I know what needs to be healed to give my children a better experience is creating more peace and relaxation in my world. Learning how to stay calm in all situations and circumstances. To look at the world with a sense of gratitude and appreciation and see the beauty in all of life. Not feeling like anyone is out to get me, harm me, or irritate me. I am accepting that everyone is doing the best they can with the awareness that they are at. And I can choose higher and better for myself and my children.


I can remain calm and handle any and all pain with calm and relaxation techniques. I will allow myself even more time and truly go at my own pace throughout labor and birth. I heal my womb space by creating sacred space, intention, and filling my womb with love and high vibrational food and frequencies. Lots of touch and healing sounds, chanting from deep in my diaphragm, practicing breath work and meditating. Finding peacefulness within. I do not want to pass on any angry, irritation, annoyance, or fear to my baby. I want there to be peace, calm, trust, and pure joy.


Releasing tension throughout labor and birth, breathing and singing my baby out instead of a frustrated grunt or irritation with anyone around me. Being in a state of pure love and bliss and PLEASURE even in the midst of the strongest surges. Practicing now releasing facial tension, the frowning, the fists, coping with the irritations throughout the day and calming the mind. More smiling and soft face, jaw, by my mind. Not just by taking a vitamin or supplement but by true consciousness and mindfulness. No more auto pilot.

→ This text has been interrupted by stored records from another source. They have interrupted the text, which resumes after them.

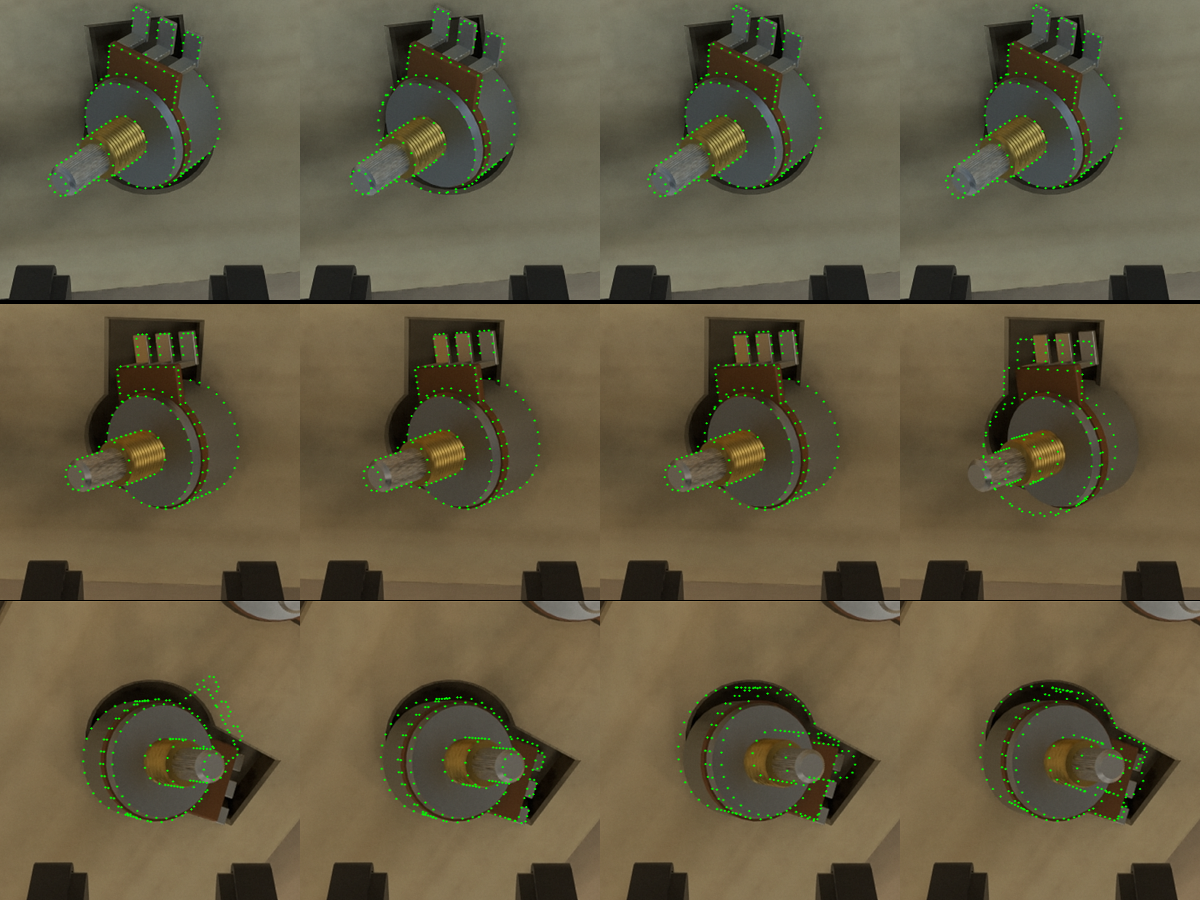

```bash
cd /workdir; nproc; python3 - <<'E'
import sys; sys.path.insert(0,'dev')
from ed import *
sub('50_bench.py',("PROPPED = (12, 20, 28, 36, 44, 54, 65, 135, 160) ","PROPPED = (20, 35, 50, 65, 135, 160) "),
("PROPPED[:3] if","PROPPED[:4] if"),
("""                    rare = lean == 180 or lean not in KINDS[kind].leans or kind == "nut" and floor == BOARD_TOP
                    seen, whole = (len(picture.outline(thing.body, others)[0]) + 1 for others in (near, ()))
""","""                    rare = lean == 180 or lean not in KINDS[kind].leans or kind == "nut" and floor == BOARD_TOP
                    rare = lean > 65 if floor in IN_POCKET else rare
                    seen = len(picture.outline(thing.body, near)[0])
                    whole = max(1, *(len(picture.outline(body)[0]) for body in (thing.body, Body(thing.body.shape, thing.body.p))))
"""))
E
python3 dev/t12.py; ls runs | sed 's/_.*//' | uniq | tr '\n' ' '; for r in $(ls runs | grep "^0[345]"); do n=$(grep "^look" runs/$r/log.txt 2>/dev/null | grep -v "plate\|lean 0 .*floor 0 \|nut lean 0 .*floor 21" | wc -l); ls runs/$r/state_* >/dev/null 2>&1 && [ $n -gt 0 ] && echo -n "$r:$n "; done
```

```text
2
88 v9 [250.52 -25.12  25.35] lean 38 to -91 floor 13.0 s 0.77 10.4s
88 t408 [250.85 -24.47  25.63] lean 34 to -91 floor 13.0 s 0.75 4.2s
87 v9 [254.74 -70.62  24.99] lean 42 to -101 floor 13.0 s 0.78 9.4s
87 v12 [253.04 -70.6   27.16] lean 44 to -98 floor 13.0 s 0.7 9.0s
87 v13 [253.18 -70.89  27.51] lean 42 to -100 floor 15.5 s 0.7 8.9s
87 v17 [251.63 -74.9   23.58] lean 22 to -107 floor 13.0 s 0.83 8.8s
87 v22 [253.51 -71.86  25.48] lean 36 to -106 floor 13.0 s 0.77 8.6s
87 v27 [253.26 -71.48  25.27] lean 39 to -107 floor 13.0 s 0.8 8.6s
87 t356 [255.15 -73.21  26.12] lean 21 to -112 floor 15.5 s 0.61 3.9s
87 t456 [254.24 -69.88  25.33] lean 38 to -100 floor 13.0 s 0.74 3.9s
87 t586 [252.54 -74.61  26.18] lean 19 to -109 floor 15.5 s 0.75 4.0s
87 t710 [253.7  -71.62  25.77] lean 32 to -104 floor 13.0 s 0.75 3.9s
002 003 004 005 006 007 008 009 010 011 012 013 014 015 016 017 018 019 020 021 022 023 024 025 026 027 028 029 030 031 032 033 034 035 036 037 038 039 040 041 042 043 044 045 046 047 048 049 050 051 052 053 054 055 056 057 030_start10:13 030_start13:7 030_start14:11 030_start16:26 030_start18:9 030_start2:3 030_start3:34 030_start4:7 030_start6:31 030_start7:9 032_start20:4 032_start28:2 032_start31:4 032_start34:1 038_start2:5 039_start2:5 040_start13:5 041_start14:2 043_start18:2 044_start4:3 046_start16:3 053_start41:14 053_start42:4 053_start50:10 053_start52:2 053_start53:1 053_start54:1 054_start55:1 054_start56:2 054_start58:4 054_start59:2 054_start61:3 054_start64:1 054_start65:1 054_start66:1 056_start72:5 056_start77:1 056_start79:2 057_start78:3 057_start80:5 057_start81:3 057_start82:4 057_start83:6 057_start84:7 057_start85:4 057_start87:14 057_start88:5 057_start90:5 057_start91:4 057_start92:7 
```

This is a very vulnerable post for me to put out into the world but it’s so healing. Thoughts may be scattered, and I love that. I wrote and erased, and rewrote some things a few times and then really dove deep. So this is some real raw material. I hope it can inspire you to do some of your own inner birth therapy.


Some books that have helped me understand this even deeper are Labor Like A Goddess and Sacred Birthing. Highly recommend giving those a read if it calls to you.